Позже я стала приставать к Татьяне Григорьевне (Зигмунда я побаивалась). Я приставала, выясняя, почему такая у нас свободная интерпретация великого Александра Сергеевича? Наша учительница литературы снижала оценку даже в тех случаях, если в цитате из «Евгения Онегина» кто-то пропускал запятую или писал лишнюю. Почему я сама выхожу к няне, а не она приходит ко мне в комнату, допытывалась я. Там ведь сказано: «Открой окно да сядь ко мне…» Почему у Пушкина «…шептала снова старушке с горестью она», а мне приходится орать: «Оставь меня, я влюблена»?
— Во-первых, — нетерпеливо говорила Татьяна Григорьевна, как будто я просила объяснить очевидные вещи, — законы сцены предполагают специальный, те-а-траль-ный шепот, а он достаточно громкий, чтобы его услышали. Во-вторых, когда ты пытаешься шептать… то шепчешь зло-ве-ще! Как шпион на задании. Ну или орешь на зал, подозревая, будто именно там сидит кто-то, кто мешает… твоему счастию.
Но эти вот уже тогда обожаемые мной подлецы, Степанова и Зигмунд, Таня и Зима, не стали посвящать меня в теорию и практику сценического мастерства. Они кинули меня в воду как щенка и сказали:
— Ну, давай.
И по-прежнему редко душа моя взмывала от счастья к колосникам, когда вдруг во время репетиции из зала вдруг раздавалось ласковое: «Вот…» или радостное: «Да!»
И все-таки как случилось, что Татьяна Григорьевна, Таня Степанова, позвала именно меня?
Принято, что отличницы всегда хорошо читают стихи.
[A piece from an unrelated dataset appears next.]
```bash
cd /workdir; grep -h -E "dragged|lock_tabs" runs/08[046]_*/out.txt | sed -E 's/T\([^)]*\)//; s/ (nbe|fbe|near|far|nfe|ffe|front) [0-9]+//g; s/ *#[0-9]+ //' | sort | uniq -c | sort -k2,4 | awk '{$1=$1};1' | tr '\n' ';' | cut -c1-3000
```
Их, отличников этих, учителя выбирали для участия в приветствиях всяких съездов, конференций и давали этим детям «слова». Выбирали так: заводили в пионерскую комнату или пустой класс и требовали, а ну давай, расскажи стишок. И предупреждали, только громко и с выражением. С выражением, то есть подвывая и ритмично педалируя голосом. И если завучу нравилось, как ты вопишь с выражением, тебе давали «слова». Столбик или даже два столбика из разрезанного на фрагменты листка.